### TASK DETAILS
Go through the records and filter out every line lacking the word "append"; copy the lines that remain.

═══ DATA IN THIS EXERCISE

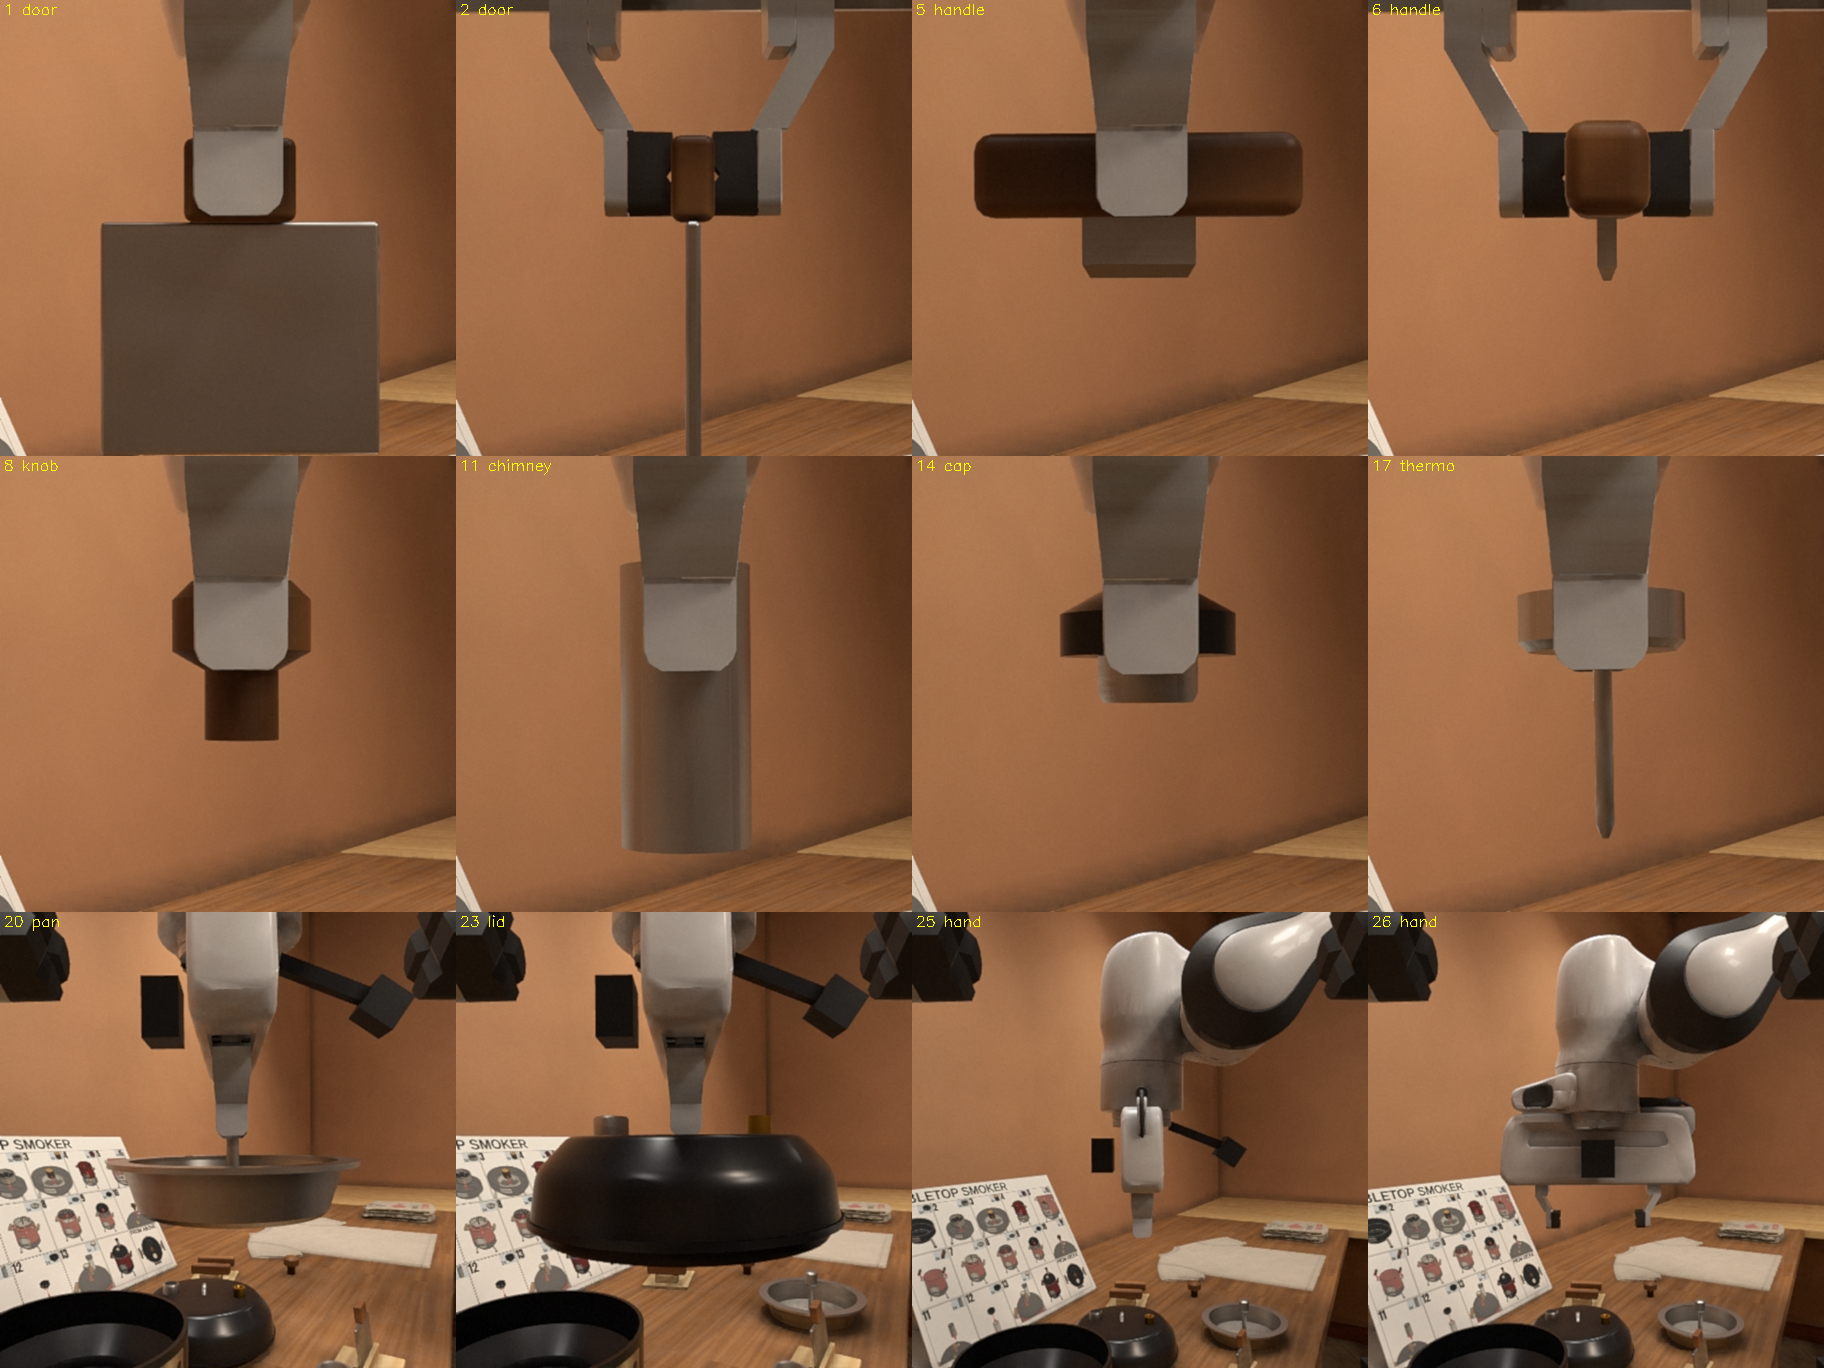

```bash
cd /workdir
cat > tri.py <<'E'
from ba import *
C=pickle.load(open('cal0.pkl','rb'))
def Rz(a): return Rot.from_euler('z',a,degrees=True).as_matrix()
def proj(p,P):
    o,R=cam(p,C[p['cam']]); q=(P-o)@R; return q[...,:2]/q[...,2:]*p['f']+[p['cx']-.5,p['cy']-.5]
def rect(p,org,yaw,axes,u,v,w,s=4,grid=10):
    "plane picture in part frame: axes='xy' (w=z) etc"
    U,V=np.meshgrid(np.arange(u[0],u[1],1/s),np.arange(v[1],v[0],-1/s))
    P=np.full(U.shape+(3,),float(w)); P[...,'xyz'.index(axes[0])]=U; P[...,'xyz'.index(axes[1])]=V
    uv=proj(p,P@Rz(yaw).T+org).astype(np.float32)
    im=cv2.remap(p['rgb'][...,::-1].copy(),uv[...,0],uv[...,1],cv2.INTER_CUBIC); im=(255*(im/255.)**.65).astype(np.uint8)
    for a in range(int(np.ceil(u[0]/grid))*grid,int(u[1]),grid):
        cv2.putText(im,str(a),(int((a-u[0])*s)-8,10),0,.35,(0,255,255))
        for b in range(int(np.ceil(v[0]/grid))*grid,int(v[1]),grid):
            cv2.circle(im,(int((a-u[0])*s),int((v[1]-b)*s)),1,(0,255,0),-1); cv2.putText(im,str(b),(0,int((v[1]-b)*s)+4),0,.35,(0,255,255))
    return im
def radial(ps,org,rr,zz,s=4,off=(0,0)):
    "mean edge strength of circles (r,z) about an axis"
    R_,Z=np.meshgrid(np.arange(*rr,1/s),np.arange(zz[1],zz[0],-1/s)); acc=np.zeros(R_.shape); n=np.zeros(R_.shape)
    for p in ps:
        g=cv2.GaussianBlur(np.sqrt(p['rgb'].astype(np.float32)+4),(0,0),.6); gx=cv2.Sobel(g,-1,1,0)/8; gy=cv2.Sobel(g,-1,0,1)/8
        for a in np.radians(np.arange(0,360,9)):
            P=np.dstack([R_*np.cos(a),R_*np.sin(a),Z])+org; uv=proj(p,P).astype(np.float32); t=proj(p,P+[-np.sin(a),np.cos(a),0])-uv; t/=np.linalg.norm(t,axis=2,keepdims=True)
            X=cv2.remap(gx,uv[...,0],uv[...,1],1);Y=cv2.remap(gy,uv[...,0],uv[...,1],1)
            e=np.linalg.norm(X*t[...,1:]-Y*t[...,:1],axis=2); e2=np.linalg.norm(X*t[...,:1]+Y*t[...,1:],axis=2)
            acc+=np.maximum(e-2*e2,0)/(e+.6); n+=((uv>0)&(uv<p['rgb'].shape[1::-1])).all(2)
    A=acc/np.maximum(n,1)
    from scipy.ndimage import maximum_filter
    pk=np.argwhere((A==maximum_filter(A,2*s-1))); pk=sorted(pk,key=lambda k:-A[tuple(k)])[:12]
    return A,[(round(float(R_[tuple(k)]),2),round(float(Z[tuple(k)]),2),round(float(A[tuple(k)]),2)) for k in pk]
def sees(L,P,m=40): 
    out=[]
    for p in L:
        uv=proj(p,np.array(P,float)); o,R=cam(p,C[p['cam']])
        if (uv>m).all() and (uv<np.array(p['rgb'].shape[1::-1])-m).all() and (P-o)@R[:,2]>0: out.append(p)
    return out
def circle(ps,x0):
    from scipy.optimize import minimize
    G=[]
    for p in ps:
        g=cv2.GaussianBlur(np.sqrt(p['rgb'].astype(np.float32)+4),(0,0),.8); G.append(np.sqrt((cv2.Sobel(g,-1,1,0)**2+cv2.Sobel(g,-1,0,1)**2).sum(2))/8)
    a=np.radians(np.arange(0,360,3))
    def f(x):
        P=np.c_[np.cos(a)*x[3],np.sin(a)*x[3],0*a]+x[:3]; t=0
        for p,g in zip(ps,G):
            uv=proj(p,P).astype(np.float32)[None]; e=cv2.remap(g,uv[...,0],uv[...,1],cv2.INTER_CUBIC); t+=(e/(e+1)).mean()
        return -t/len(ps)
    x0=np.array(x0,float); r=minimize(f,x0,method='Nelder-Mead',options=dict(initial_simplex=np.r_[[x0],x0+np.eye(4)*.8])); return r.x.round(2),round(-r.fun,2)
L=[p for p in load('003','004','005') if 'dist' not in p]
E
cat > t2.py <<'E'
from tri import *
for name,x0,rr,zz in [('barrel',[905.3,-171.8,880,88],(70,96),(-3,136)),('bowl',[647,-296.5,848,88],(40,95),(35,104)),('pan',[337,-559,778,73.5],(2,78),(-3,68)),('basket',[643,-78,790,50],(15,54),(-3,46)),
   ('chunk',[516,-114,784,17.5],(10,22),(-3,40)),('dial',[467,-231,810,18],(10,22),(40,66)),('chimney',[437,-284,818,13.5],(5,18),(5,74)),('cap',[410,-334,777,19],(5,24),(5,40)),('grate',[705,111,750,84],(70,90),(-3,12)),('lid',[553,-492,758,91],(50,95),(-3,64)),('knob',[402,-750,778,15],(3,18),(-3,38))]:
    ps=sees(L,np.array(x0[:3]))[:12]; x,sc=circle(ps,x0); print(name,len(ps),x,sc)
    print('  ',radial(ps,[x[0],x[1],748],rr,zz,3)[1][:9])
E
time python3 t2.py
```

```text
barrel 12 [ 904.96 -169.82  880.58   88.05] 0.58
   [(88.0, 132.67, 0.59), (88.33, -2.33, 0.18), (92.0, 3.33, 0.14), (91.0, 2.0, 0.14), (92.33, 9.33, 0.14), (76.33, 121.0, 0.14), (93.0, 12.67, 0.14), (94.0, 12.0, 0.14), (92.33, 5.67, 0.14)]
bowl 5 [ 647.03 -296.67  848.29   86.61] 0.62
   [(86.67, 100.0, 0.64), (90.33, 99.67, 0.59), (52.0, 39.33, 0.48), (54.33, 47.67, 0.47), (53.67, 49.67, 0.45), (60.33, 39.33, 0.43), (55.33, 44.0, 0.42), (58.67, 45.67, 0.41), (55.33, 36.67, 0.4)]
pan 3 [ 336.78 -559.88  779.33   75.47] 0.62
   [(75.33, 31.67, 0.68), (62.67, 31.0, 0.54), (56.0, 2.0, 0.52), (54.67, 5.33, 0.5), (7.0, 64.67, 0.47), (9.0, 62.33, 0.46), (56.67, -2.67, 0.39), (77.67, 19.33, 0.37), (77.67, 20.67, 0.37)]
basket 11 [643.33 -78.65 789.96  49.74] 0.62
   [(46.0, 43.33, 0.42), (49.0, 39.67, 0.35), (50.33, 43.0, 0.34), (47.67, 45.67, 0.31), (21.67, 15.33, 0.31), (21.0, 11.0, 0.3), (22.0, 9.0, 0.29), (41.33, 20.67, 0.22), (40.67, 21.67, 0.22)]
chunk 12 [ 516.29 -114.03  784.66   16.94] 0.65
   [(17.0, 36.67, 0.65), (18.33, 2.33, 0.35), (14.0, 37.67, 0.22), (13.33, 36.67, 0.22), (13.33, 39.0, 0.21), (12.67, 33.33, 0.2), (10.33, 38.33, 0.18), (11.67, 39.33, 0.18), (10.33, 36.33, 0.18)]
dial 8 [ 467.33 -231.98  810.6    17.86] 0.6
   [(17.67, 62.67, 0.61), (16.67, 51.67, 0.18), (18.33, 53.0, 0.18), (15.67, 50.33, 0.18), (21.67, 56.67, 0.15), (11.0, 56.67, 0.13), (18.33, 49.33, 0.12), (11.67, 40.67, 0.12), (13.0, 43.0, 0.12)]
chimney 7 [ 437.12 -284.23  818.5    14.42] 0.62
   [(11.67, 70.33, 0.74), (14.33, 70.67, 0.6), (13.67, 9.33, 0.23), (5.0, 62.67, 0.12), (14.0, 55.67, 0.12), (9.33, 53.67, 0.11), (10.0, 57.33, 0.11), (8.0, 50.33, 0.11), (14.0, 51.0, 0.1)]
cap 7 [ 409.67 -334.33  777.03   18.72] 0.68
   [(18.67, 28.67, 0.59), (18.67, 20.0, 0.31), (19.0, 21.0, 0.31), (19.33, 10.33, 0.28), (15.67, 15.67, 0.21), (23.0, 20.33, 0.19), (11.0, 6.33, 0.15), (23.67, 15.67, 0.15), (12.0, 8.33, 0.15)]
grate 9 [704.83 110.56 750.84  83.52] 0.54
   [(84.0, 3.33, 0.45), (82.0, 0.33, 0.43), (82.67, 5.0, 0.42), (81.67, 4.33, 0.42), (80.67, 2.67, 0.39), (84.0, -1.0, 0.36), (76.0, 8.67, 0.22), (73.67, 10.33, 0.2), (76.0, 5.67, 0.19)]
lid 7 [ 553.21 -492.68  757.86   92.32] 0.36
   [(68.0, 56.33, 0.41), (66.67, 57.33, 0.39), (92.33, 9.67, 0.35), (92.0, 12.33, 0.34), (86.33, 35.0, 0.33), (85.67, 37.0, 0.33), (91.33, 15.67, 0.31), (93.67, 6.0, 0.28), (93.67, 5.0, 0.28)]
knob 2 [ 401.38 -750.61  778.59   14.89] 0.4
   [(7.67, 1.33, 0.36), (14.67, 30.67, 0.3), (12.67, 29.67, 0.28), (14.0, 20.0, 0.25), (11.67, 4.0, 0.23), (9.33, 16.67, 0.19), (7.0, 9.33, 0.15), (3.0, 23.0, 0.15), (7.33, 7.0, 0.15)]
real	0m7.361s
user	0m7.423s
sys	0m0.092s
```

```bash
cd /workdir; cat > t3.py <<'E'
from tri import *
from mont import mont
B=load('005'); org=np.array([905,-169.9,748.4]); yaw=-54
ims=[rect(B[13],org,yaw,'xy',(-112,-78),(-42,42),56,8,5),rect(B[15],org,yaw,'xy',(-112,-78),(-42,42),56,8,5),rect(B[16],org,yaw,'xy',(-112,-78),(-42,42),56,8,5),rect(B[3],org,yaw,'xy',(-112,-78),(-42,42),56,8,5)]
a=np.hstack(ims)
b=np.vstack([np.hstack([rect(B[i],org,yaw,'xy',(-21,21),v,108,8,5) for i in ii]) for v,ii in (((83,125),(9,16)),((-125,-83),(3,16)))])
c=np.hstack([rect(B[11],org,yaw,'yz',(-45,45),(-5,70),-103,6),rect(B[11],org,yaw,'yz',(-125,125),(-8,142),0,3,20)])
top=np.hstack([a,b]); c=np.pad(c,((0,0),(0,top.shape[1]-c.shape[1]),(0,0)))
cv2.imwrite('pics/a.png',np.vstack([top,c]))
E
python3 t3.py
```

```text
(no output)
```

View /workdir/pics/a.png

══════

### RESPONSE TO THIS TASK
        if (uv>m).all() and (uv<np.array(p['rgb'].shape[1::-1])-m).all() and (P-o)@R[:,2]>0: out.append(p)
        g=cv2.GaussianBlur(np.sqrt(p['rgb'].astype(np.float32)+4),(0,0),.8); G.append(np.sqrt((cv2.Sobel(g,-1,1,0)**2+cv2.Sobel(g,-1,0,1)**2).sum(2))/8)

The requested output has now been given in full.